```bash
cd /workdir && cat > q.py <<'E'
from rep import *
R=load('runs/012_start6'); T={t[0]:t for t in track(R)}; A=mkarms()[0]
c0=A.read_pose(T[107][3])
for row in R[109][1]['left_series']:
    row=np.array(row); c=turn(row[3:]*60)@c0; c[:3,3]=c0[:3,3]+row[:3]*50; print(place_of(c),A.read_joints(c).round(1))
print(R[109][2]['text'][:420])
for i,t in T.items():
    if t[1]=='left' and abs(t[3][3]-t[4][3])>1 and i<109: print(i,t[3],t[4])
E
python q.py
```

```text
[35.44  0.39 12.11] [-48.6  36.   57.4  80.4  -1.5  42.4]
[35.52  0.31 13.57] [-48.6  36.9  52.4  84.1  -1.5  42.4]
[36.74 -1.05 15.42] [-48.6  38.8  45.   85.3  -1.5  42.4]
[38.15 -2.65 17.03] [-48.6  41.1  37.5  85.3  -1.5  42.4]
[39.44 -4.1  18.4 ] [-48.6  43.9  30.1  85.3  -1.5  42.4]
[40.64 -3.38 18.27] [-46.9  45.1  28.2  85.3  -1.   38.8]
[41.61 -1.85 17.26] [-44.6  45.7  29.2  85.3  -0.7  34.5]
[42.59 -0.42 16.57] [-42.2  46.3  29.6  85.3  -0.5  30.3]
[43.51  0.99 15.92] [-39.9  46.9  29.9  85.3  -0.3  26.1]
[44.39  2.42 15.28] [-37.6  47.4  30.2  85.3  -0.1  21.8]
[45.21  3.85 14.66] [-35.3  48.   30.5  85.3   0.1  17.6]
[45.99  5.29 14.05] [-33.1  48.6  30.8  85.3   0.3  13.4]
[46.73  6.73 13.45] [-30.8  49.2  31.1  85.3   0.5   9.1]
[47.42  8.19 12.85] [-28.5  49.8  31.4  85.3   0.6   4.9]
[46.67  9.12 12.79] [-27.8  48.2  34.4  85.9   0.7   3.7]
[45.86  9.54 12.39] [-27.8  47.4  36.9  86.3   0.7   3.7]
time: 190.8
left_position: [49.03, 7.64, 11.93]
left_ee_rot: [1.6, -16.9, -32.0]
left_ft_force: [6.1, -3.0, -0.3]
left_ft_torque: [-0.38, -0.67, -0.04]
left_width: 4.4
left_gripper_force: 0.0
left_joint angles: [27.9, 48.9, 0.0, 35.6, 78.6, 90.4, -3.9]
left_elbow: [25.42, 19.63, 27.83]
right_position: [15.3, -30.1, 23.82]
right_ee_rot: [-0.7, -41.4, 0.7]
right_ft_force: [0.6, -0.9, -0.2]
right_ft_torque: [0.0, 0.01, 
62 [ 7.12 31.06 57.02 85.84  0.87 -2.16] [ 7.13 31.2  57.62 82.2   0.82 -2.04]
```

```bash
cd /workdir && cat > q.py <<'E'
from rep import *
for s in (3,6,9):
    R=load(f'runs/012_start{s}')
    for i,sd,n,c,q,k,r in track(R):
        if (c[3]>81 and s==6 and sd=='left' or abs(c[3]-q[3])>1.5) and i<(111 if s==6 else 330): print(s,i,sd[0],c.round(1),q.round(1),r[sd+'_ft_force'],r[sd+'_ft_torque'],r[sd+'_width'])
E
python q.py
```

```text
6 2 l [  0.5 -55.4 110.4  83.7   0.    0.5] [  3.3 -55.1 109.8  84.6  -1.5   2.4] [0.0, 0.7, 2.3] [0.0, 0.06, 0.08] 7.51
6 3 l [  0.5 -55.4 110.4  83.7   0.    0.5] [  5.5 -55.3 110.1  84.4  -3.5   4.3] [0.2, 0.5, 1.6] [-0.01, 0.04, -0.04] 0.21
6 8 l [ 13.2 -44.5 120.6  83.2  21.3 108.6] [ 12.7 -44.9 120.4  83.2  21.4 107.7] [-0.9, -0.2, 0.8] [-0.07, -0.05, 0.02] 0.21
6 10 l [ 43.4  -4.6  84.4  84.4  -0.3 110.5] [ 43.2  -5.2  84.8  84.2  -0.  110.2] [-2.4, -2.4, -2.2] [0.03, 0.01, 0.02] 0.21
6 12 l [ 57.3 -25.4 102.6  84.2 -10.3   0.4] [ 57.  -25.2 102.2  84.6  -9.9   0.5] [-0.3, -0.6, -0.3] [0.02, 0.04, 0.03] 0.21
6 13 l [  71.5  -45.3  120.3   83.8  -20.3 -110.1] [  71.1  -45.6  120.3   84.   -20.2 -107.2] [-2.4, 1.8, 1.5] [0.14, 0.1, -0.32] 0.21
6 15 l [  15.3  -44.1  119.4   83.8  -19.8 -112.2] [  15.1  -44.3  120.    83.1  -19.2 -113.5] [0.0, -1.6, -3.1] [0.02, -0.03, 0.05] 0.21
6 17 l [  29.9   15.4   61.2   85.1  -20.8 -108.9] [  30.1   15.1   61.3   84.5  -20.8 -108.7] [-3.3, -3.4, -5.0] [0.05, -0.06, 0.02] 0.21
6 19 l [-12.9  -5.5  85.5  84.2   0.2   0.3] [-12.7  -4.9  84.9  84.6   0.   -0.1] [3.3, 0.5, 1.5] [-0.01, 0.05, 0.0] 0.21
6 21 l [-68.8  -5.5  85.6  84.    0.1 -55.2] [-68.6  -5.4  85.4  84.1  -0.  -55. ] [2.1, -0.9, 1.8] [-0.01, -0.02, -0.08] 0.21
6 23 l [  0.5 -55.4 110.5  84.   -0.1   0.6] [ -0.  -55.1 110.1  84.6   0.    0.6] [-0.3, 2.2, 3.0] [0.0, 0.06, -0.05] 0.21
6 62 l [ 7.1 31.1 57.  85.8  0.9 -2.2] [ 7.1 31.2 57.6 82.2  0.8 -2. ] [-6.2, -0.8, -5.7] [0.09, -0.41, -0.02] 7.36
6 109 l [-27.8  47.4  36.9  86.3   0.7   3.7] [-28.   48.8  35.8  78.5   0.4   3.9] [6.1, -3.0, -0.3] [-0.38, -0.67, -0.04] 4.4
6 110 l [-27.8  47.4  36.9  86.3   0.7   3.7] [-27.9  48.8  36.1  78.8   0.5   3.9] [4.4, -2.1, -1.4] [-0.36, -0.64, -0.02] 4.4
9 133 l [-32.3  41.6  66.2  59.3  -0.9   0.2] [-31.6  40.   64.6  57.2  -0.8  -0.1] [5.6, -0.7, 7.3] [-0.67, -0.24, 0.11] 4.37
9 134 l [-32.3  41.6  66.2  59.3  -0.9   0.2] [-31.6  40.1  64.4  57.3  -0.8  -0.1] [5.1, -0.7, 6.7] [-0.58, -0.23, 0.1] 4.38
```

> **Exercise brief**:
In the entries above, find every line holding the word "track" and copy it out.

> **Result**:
R=load('runs/012_start6'); T={t[0]:t for t in track(R)}; A=mkarms()[0]
    for i,sd,n,c,q,k,r in track(R):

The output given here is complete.